Heat the oil in a large saucepan. Add the carrot, celery, onion, jalapeno and garlic and sauté on medium heat until the onion softens about 5 minutes. Add the diced pepper and sauté a few more minutes. Add all the other ingredients and stir to combine. Bring to a boil, then reduce to a simmer and simmer for about 30 minutes. Taste and add salt and pepper as needed.

This soup will keep covered in the fridge for about 3-4 days and freezes well. It will last for 3 months in the freezer, but even better share with neighbours and friends.

Squash and coconut soup – spicy, exotic and velvety

CoconutSquashSoup

I receive a weekly produce box from a local farmers’ co-op. Every week is a surprise; we get whatever is in season and ready for harvest. As the season passes from June to November, we move from strawberries and rhubarb and endless lettuce to cabbages, apples, potatoes and squashes. And squashes. And squashes.

So, I made up a huge pot of this soup to share with my neighbours and to enjoy myself. The soup is flavourful and with a touch of heat from chilis. The coconut milk makes it velvety and creamy. I think this is the best soup I’ve ever made.

Ingredients

4 cups of uncooked yellow-fleshed squash – butternut, delicata, spaghetti, buttercup – whatever you have or prefer.
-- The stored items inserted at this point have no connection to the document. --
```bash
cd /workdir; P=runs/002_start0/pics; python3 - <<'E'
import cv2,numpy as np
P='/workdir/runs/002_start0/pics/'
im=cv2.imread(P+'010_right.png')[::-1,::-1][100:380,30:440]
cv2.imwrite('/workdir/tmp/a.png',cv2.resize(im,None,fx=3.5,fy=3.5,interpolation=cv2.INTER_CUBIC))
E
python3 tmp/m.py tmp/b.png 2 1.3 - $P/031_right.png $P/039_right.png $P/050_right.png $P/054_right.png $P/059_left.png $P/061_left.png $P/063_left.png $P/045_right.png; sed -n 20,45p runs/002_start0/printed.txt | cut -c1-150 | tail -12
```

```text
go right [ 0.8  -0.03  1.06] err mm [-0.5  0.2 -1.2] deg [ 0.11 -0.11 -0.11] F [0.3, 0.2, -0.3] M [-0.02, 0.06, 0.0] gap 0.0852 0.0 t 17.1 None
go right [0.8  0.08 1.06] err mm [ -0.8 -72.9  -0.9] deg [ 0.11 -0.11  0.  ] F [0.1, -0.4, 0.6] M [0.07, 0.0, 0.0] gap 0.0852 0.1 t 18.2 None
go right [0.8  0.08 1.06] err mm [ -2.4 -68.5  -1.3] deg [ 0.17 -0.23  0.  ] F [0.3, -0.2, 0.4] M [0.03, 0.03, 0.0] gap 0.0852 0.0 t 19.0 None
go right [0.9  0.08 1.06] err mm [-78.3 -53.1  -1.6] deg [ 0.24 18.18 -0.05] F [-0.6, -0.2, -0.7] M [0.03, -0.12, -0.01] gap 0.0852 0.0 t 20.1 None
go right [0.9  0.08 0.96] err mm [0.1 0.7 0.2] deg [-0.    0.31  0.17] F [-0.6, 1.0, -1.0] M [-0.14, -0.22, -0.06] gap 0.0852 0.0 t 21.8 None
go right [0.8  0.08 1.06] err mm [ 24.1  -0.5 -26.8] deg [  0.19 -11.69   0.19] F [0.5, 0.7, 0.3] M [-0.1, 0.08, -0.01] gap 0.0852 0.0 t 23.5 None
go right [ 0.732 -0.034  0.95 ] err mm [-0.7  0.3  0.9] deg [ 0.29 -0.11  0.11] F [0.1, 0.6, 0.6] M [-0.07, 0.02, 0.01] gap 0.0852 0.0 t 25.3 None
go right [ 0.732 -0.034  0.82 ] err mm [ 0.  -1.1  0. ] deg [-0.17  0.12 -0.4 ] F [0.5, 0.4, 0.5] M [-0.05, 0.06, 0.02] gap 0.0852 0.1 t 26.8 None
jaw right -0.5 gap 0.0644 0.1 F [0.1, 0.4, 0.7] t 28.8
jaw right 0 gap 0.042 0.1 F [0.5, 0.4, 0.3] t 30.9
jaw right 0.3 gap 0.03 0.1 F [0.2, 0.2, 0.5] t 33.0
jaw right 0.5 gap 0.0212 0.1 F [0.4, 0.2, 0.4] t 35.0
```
2 cups of peeled, diced sweet potato and carrots. I used 1 medium sweet potato and 2 carrots.

1 large white onion diced

2 cloves garlic minced

1 red chili pepper – minced but don’t remove the seeds; they provide nice heat

1 teaspoon ground ginger

1 teaspoon curry powder

½ teaspoon cumin

½ teaspoon ground black pepper

Salt to taste

1 Tbsp maple syrup

1 can coconut milk (approximate 500 ml or 2 cups – it’s okay if it’s a bit more or less)

6 cups of vegetable broth

1 Tbsp olive oil or coconut oil

Directions

TIP: True to their name, delicata squash are delicate and don’t travel well so you probably won’t find them in a large grocery store. However, they are a wonderful, mild, thin-skinned squash that you can cook simply by removing the seeds – no peeling required.

To easily remove the flesh of other, firmer squashes, pierce the whole squash a few times with a knife (this allows steam to escape) and microwave the vegetable for 4 – 6 minutes. That should be enough to soften the squash and make it easy to cut open, deseed, peel and dice.

Sauté the onion, garlic and chili in the oil until just soft. Add the curry powder, ginger and cumin and stir through to heat the spices. Add the ground black pepper, broth, squash, carrot and sweet potato and bring to a boil, then reduce to a simmer and simmer for 30 minutes. You want all the vegetables soft enough that they will be blend-able. Remove from heat and let cool slightly.

Using an immersion blender or a regular blender, puree the vegetables and broth.

Once you have a smooth mixture, stir in the maple syrup and taste. Add salt if necessary. Add the coconut milk and stir.

Get a BIG bowl and a BIG spoon and enjoy!

This recipe makes about 9 cups of soup. Mmmm.